False Independence
By Will Lieber, 18, Illinois
For many young adults, college represents a welcome step away from their parents. They can finally live on their own, savoring the freedom of a truly independent lifestyle. Teens can finally party and date as they please without a single ounce of parental intervention.
As a first semester college student, however, I’ve found that this perception of independence does not actually represent the school experience. College, under most conditions, is not a state of total independence, and for most young adults, this is not a bad thing.
Independence means that you do not rely on anyone else in order to function. By this definition, most college students are not as independent as they may say they are. College is expensive, and the majority of college students rely on their parents for financial support. This is not their fault- a diploma costs a king’s ransom. However, it is ignorant to think that without paying for your own tuition, housing, meal plan, health insurance, phone bill, car and more, you can be truly independent.
College, still, is not devoid of freedom. It provides many steps towards independence in other aspects of life, especially time management. This is both a blessing and a curse, as many young adults find that the complete lack of structure leaves them easily distracted until they can figure out how best to spend their newfound surplus of free time. Another aspect of independence in college is the freedom of thought. In higher education, many students encounter new ideologies and backgrounds, which broadens their mental and intellectual horizons.
Time management and conscientiousness are valuable traits of a well-rounded adult, but we must remember that moving away from home does not represent unequivocal independence. True independence requires financial stability that we will not have until our work in college is done, and we have used our experiences to secure jobs allowing us to live how we please.

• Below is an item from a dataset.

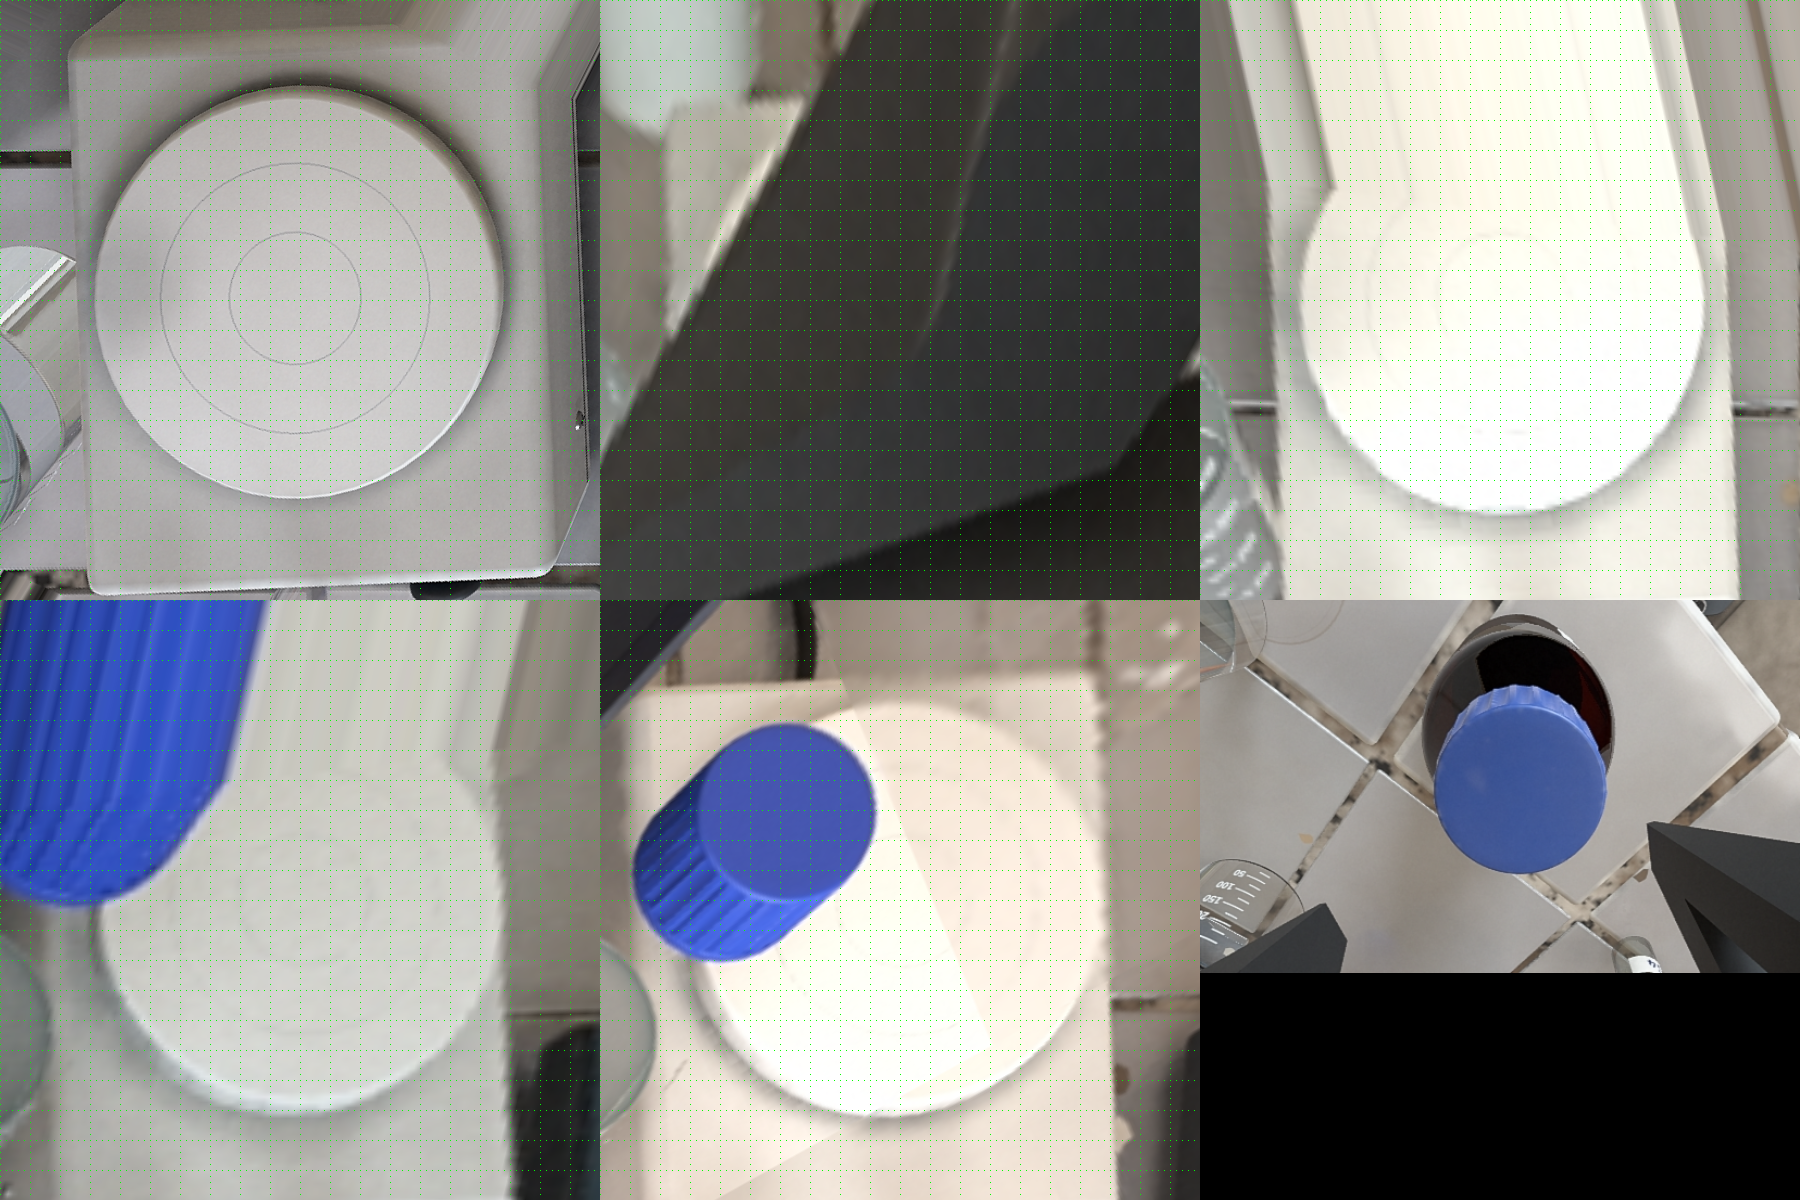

This misunderstanding of independence is important to recognize because needing other people is okay. The pretense that the independence granted by college translates to a need to live life completely on your own is unhealthy. College is meant to prepare us for working life, but it is not meant to accelerate us into adulthood. American culture values individuality and the ability to survive on one’s own, and parts of college life embody this expectation that we can thrive independently. Despite this, I feel that growing towards independence should be a gradual change, and leaning on others throughout this process for advice and support should be encouraged, not seen as abnormal.
This commentary is not meant to demean college students; I am among those seeking personal growth during this unique experience. The point is to present another perspective on this process of education. I believe that some degree of dependence on others is not a sign of weakness, but of strength and maturity: we still, and possibly always will, need the support of loved ones in our lives.
I was inspired to write this after coming to college and interacting with many of my peers. My image of what college would look like was very different from what I encountered, and this opinion article is a product of my thoughts on those differences.